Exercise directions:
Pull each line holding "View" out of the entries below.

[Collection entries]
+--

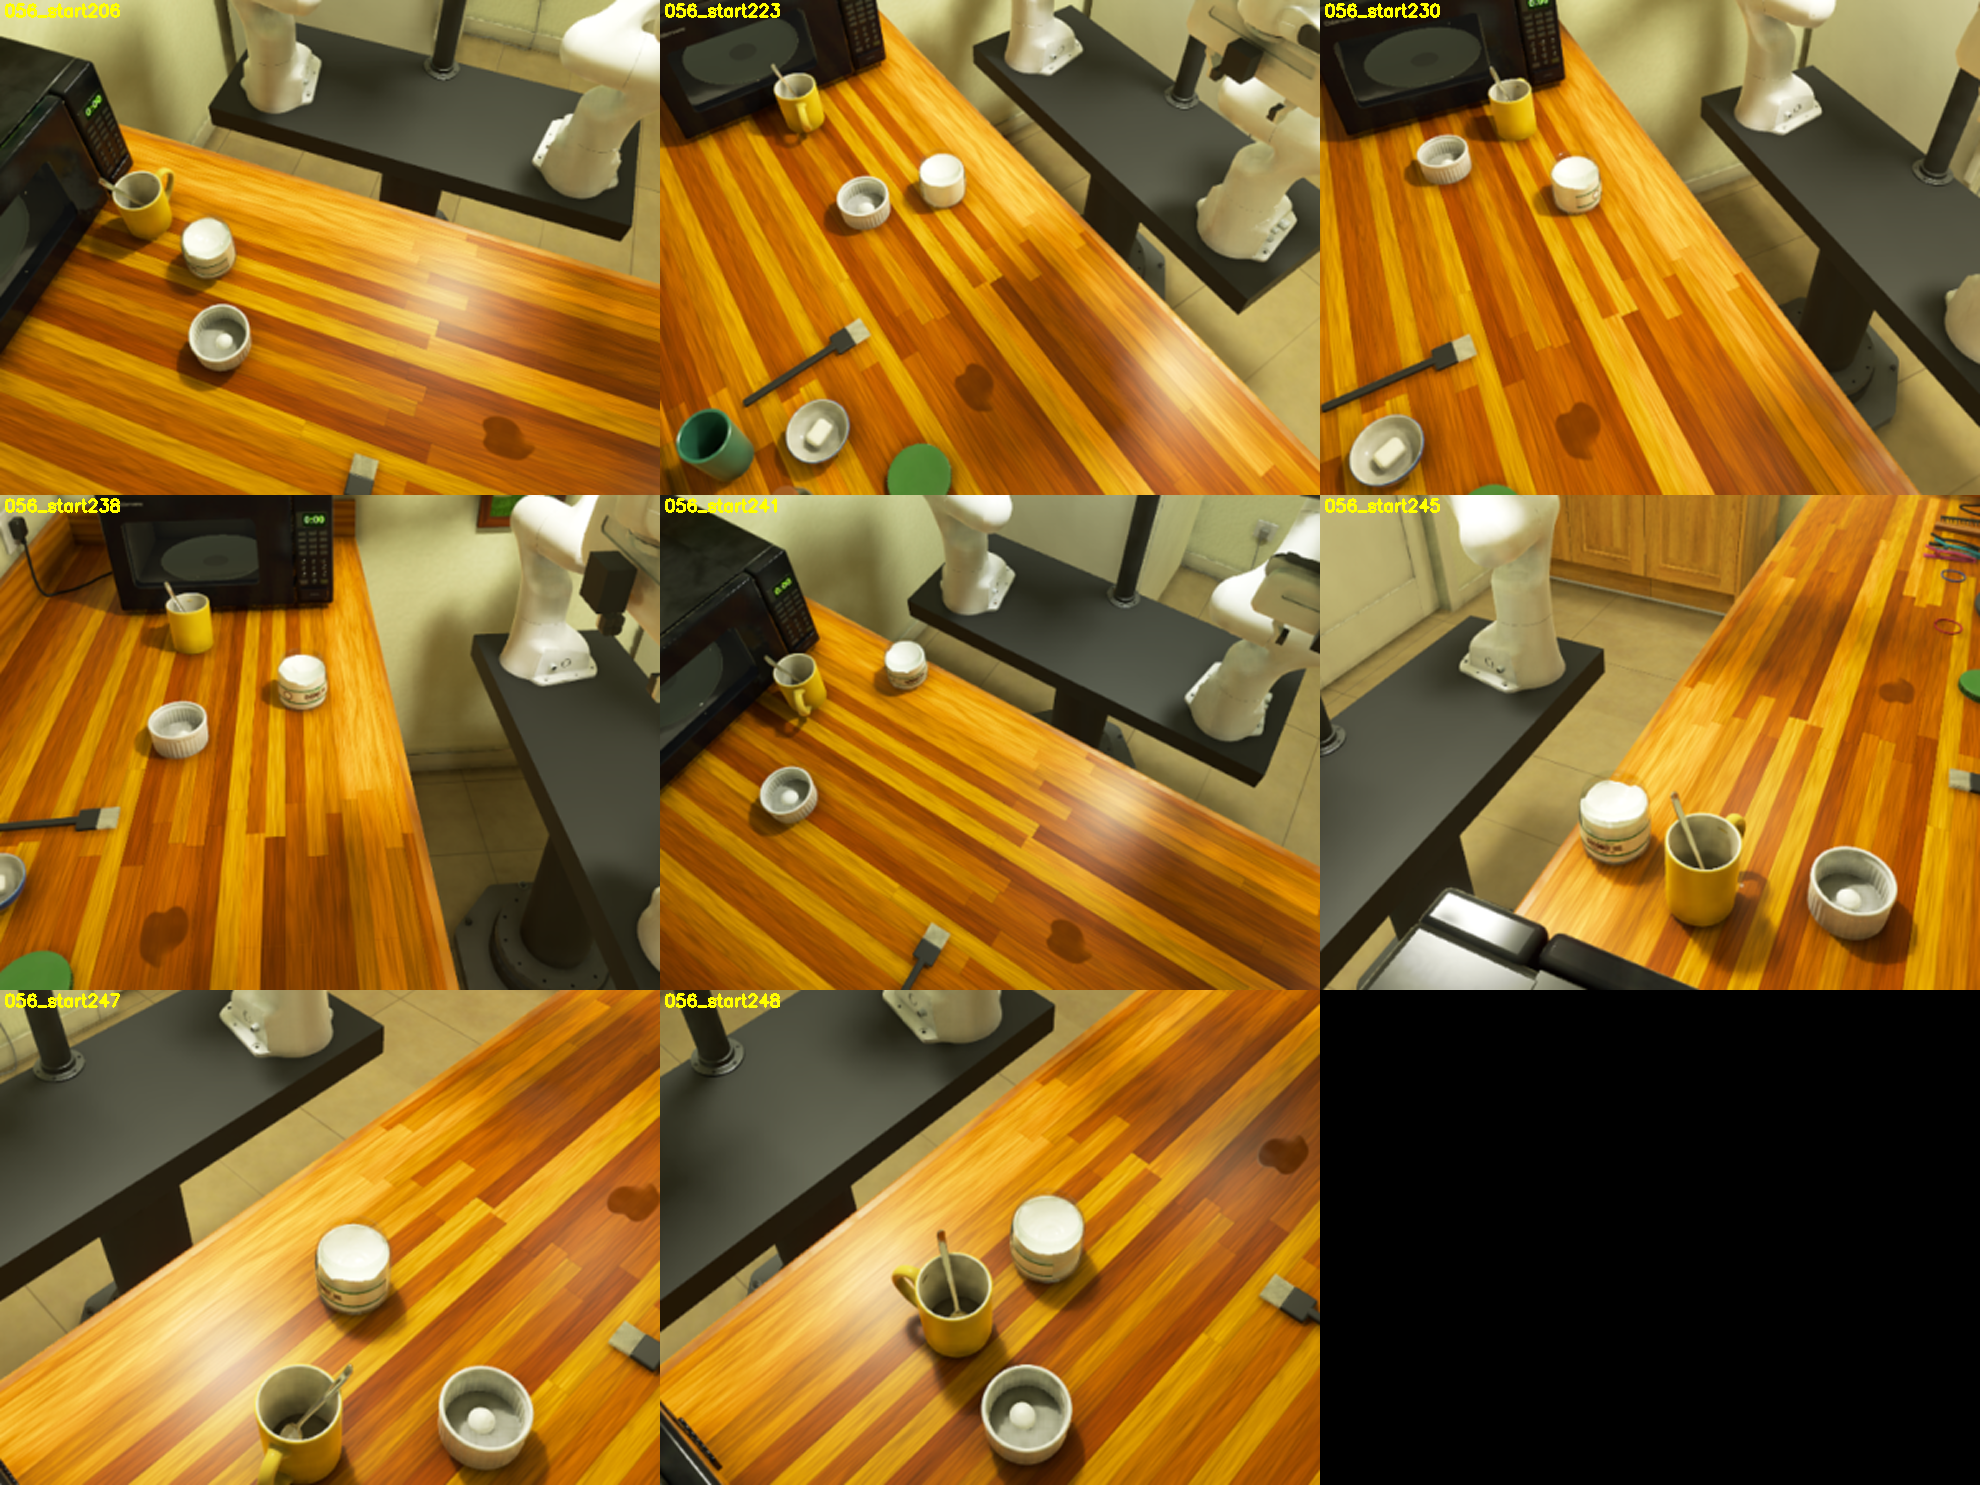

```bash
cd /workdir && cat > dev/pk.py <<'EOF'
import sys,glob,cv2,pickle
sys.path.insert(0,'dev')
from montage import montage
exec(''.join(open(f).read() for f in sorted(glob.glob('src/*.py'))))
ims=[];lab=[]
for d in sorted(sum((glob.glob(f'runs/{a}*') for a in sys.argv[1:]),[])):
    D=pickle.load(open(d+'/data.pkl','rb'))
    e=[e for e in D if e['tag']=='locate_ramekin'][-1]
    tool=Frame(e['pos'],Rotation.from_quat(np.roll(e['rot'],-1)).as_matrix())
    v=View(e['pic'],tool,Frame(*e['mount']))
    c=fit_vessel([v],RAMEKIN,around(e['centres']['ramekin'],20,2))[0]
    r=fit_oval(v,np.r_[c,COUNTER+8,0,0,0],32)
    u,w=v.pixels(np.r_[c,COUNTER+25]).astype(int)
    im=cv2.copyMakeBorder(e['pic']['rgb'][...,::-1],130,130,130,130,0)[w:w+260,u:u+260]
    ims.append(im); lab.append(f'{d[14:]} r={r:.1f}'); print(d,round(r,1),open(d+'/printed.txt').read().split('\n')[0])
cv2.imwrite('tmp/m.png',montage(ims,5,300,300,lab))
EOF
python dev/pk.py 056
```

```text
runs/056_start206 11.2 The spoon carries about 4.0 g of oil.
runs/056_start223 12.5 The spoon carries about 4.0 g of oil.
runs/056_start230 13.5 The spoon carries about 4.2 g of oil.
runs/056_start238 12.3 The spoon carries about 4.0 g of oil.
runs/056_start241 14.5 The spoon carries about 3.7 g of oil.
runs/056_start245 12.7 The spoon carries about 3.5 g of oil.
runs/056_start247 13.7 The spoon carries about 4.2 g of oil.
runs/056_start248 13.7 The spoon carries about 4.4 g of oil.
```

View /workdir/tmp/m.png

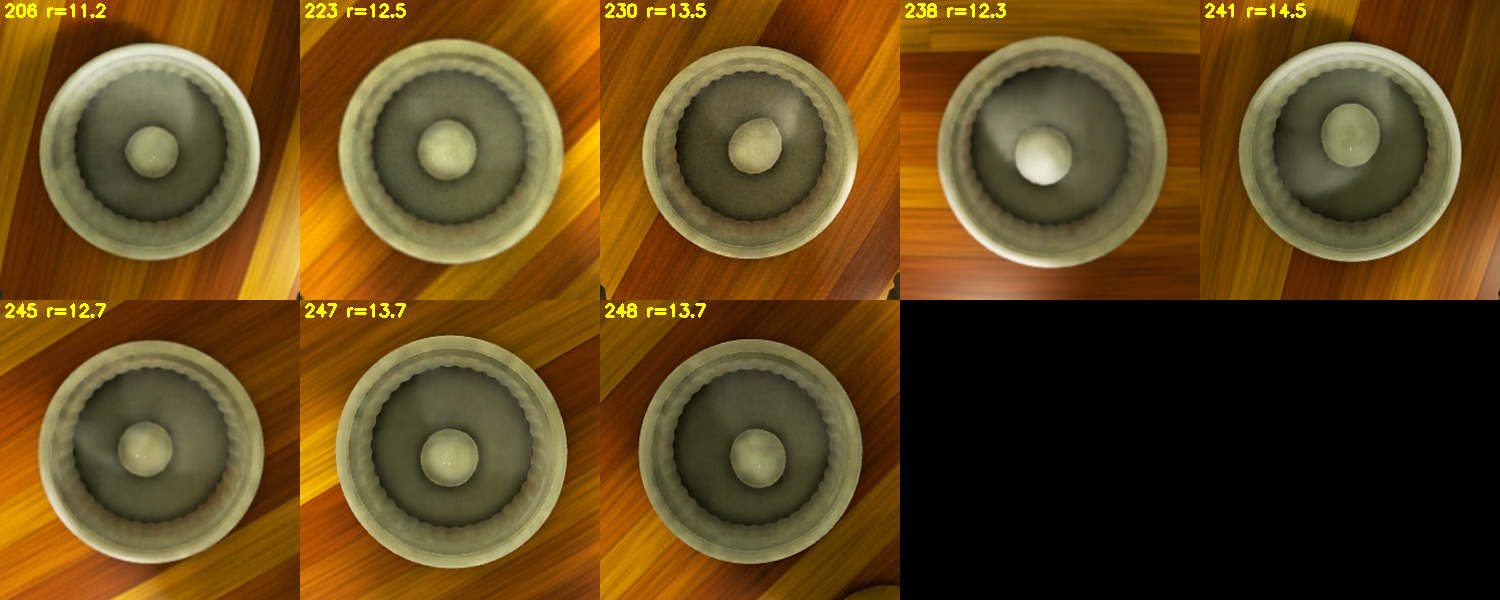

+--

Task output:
    v=View(e['pic'],tool,Frame(*e['mount']))
View /workdir/tmp/m.png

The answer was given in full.